Upon onset of mitosis, the conserved Alp7/TACC-Alp14/TOG complex is loaded on the SPB (a centrosome equivalent) by directly binding to pericentrin-like Pcp1 (top, prometaphase). The Alp7-Alp14 complex at the SPB promotes spindle microtubule polymerisation towards the kinetochore, in which Alp7 in turn binds to the outer kinetochore component Ndc80. This interaction establishes proper microtubule-kinetochore attachment (middle, metaphase). Dis1/TOG also binds to Ndc80 and is essential for kinetochore capture in cooperation with Alp7-Alp14. Alp7 subsequently recruits the kinesin-8-protein phosphatase complex (Klp5-Klp6-PP1) to the microtubule-attached kinetochore. PP1 triggers anaphase onset by silencing the spindle assembly checkpoint, while Klp6-Klp6 accelerates poleward chromosome movement by inducing microtubule depolymerisation.

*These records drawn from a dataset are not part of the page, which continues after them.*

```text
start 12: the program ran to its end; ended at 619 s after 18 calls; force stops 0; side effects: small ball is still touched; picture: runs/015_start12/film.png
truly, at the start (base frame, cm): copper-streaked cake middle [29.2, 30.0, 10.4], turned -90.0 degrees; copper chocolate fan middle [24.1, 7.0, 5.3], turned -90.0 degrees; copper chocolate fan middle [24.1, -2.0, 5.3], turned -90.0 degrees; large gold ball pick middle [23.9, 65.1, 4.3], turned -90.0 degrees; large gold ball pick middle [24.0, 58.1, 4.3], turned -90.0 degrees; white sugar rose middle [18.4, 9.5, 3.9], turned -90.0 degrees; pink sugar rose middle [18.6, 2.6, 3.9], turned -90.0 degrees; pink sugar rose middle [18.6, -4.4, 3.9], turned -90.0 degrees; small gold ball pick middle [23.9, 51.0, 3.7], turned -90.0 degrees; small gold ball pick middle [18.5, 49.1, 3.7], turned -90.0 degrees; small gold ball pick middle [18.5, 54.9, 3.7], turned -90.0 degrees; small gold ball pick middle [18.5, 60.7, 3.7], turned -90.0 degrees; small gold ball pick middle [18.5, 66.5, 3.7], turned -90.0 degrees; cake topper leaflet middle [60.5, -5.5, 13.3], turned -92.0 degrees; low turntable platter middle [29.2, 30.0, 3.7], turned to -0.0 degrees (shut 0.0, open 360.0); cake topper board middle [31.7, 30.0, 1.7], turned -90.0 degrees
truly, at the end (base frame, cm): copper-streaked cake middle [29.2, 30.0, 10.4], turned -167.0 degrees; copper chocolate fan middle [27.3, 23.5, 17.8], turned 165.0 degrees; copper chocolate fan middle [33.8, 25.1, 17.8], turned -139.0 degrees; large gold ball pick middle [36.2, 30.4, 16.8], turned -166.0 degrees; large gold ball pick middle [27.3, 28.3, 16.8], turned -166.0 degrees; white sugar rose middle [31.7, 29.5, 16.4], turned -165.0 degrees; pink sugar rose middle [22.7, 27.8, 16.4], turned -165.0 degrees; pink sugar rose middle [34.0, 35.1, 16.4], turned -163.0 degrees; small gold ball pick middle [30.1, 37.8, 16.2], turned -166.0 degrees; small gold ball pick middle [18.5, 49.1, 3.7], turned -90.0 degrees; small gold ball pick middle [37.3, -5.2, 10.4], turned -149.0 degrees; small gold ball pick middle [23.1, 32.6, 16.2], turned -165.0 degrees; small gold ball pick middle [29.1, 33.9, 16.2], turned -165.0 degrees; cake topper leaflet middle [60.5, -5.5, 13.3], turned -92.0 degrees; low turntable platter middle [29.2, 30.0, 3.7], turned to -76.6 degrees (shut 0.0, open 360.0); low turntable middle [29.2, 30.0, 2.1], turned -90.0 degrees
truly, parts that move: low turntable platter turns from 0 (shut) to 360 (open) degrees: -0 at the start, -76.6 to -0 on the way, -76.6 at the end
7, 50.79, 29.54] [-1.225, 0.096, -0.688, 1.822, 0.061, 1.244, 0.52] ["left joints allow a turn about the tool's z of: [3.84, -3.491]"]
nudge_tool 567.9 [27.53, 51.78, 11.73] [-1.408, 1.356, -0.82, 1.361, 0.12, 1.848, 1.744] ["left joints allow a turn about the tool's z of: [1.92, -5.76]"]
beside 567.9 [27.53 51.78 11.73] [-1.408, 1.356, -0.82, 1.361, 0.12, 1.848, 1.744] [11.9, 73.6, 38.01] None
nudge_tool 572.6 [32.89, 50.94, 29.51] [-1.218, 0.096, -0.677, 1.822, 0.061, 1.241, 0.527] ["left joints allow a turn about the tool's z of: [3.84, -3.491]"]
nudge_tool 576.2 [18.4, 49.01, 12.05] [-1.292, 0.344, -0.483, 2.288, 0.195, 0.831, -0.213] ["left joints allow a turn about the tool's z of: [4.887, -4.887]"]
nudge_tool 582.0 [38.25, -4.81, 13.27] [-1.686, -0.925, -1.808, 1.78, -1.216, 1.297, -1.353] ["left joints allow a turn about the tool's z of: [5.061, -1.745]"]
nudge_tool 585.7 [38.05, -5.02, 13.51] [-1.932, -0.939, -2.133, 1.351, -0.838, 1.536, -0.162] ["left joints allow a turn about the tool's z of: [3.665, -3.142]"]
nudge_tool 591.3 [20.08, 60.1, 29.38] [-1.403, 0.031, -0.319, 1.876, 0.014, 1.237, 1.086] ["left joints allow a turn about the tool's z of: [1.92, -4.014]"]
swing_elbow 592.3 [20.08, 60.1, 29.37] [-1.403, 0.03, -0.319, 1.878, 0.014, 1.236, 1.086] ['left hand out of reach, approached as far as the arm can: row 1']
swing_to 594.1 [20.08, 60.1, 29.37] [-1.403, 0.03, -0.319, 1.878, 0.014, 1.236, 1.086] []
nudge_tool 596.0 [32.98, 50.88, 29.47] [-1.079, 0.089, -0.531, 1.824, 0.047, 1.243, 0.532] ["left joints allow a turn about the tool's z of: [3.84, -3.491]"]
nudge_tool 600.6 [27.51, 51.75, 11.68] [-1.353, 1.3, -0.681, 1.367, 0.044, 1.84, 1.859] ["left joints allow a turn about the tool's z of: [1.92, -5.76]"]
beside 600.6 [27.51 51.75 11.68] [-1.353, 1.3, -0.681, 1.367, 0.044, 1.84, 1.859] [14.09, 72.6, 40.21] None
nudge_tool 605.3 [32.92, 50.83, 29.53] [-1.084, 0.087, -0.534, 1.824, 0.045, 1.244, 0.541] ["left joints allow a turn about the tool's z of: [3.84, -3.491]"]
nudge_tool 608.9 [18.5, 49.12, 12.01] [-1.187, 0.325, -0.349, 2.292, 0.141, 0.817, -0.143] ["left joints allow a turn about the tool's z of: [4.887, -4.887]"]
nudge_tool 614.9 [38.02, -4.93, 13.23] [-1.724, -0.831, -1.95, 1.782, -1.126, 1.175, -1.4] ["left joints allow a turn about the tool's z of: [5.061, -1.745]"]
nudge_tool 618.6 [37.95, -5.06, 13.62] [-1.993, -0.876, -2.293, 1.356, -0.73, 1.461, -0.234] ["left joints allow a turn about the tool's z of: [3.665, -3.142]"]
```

We have uncovered the mechanism by which cells enter anaphase when proper spindle-kinetochore attachment is established. We show that Alp7/TACC at the kinetochore recruits the protein complex consisting of protein phosphatase I (PP1) and kinesin-8. This recruitment results in the two outcomes in the end of mitosis; PP1 silences the spindle assembly checkpoint, resulting in anaphase onset, while kinesin-8 promotes poleward chromosome movement, ensuring faithful chromosome segregation during anaphase A (Tang and Toda, 2015a, J. Cell Sci. 128:354-363).
We also put forward the hypothesis that explains why in many cancer cells a subset of mitotic genes are overexpressed. We propose that the overproduction of the outer kinetochore protein Ndc80/Hec1 would abnormally bind a number of interacting molecules, which leads to the sequestration of these interactors from their normal locations. This abnormal absorption in turn impairs the stoichiometry within individual protein-protein networks. This disturbance, then on the one hand, interferes with chromosome segregation, leading to the production of aneuploidy, a hallmark of cancer, and on the other hand, it activates the cellular compensation machinery, by which other mitotic genes are further overexpressed to tackle the imbalance through a feedback loop (Tang and Toda, 2015b, Bioessays 37:248-256).